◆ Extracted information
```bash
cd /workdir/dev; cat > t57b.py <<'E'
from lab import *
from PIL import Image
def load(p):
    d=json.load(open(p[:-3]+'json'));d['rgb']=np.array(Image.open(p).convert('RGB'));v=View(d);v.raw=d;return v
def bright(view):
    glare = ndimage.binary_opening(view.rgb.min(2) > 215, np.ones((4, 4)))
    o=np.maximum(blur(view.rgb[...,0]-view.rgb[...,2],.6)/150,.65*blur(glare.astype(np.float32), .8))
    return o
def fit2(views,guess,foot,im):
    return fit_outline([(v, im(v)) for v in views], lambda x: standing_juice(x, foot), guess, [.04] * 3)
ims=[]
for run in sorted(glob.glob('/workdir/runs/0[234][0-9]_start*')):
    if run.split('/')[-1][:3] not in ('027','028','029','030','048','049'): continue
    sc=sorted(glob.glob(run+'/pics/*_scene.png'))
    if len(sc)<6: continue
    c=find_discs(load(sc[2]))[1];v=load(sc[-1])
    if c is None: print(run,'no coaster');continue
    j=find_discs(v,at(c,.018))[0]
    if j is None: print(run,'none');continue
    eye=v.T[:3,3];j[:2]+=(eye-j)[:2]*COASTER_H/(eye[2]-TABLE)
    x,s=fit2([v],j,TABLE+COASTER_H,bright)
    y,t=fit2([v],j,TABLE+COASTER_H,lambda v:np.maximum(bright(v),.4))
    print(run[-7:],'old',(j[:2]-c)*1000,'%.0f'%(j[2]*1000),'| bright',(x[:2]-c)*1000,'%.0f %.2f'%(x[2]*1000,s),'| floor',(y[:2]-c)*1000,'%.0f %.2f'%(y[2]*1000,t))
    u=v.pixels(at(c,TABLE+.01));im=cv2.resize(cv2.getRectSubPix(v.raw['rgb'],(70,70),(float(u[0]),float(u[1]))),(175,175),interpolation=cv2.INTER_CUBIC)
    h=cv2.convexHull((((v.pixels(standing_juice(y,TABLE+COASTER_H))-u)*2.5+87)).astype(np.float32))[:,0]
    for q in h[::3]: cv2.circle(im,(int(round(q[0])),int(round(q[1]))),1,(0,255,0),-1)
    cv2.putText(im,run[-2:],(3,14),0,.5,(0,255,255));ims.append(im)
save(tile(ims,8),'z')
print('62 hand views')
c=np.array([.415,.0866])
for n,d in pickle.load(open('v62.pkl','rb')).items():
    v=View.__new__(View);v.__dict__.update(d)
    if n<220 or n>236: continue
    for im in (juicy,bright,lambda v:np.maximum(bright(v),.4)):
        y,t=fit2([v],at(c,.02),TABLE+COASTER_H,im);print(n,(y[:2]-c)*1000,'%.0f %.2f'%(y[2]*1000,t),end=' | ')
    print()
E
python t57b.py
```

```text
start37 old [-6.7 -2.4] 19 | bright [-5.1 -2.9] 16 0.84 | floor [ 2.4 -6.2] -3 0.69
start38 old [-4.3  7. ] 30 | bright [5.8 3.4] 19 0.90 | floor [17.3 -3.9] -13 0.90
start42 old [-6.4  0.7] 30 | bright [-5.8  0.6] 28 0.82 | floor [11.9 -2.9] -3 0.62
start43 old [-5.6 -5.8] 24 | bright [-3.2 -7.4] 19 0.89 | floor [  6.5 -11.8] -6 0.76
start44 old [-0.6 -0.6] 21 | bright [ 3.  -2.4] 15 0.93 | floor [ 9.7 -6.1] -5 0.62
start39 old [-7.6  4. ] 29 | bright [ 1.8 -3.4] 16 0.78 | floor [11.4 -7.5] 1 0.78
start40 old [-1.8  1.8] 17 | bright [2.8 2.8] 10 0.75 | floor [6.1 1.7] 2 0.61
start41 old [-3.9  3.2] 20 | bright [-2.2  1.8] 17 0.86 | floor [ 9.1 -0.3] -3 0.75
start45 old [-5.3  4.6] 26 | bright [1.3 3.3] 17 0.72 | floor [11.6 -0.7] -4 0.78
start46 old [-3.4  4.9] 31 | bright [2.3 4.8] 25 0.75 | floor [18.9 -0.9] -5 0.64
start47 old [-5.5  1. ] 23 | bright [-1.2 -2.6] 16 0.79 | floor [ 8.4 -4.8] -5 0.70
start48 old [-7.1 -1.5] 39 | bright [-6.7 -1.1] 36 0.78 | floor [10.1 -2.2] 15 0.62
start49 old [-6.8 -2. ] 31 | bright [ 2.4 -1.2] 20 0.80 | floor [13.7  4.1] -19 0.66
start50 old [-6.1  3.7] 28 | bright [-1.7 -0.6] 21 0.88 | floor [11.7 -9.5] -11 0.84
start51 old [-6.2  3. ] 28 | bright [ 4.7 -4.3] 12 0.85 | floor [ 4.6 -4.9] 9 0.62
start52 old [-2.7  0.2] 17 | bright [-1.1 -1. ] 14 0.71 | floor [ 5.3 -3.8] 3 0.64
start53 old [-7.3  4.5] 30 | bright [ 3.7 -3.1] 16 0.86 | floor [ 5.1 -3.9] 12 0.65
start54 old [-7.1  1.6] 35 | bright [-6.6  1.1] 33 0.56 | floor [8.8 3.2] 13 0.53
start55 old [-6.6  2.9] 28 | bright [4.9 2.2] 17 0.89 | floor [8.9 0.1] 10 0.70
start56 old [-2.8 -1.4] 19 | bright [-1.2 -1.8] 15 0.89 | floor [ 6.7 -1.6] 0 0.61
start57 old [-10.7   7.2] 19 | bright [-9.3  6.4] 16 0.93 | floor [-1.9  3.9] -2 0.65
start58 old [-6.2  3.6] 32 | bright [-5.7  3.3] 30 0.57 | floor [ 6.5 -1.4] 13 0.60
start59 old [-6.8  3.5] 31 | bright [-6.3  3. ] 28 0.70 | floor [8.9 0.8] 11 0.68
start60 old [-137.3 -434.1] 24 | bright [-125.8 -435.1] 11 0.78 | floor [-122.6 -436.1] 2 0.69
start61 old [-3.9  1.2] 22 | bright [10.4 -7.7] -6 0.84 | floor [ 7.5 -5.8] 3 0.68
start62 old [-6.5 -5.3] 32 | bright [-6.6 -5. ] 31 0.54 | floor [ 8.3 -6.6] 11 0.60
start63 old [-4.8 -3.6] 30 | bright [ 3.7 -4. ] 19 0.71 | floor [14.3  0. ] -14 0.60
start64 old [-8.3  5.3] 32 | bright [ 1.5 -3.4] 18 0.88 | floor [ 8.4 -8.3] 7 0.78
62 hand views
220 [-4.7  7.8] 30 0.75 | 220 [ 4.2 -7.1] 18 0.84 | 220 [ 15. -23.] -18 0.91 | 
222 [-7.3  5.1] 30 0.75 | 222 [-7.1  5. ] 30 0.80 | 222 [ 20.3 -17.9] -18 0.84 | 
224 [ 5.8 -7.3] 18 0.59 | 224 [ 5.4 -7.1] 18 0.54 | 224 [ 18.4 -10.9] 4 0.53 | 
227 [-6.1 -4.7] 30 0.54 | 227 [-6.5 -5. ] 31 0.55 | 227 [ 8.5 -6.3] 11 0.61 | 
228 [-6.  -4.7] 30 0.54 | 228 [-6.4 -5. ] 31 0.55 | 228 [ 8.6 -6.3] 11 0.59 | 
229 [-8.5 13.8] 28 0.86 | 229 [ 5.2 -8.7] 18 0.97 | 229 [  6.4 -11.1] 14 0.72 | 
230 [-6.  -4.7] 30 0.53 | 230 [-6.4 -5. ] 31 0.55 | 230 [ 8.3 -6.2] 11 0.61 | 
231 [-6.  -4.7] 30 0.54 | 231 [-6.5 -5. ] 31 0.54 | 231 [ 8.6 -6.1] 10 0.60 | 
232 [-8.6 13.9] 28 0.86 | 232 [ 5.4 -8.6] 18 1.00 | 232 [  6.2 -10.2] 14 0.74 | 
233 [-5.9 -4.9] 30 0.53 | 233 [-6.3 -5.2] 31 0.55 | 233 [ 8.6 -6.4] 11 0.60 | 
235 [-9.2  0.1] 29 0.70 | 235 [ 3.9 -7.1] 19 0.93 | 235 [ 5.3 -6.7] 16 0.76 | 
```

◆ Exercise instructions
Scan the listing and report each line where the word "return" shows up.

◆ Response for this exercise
    d=json.load(open(p[:-3]+'json'));d['rgb']=np.array(Image.open(p).convert('RGB'));v=View(d);v.raw=d;return v
    return o
    return fit_outline([(v, im(v)) for v in views], lambda x: standing_juice(x, foot), guess, [.04] * 3)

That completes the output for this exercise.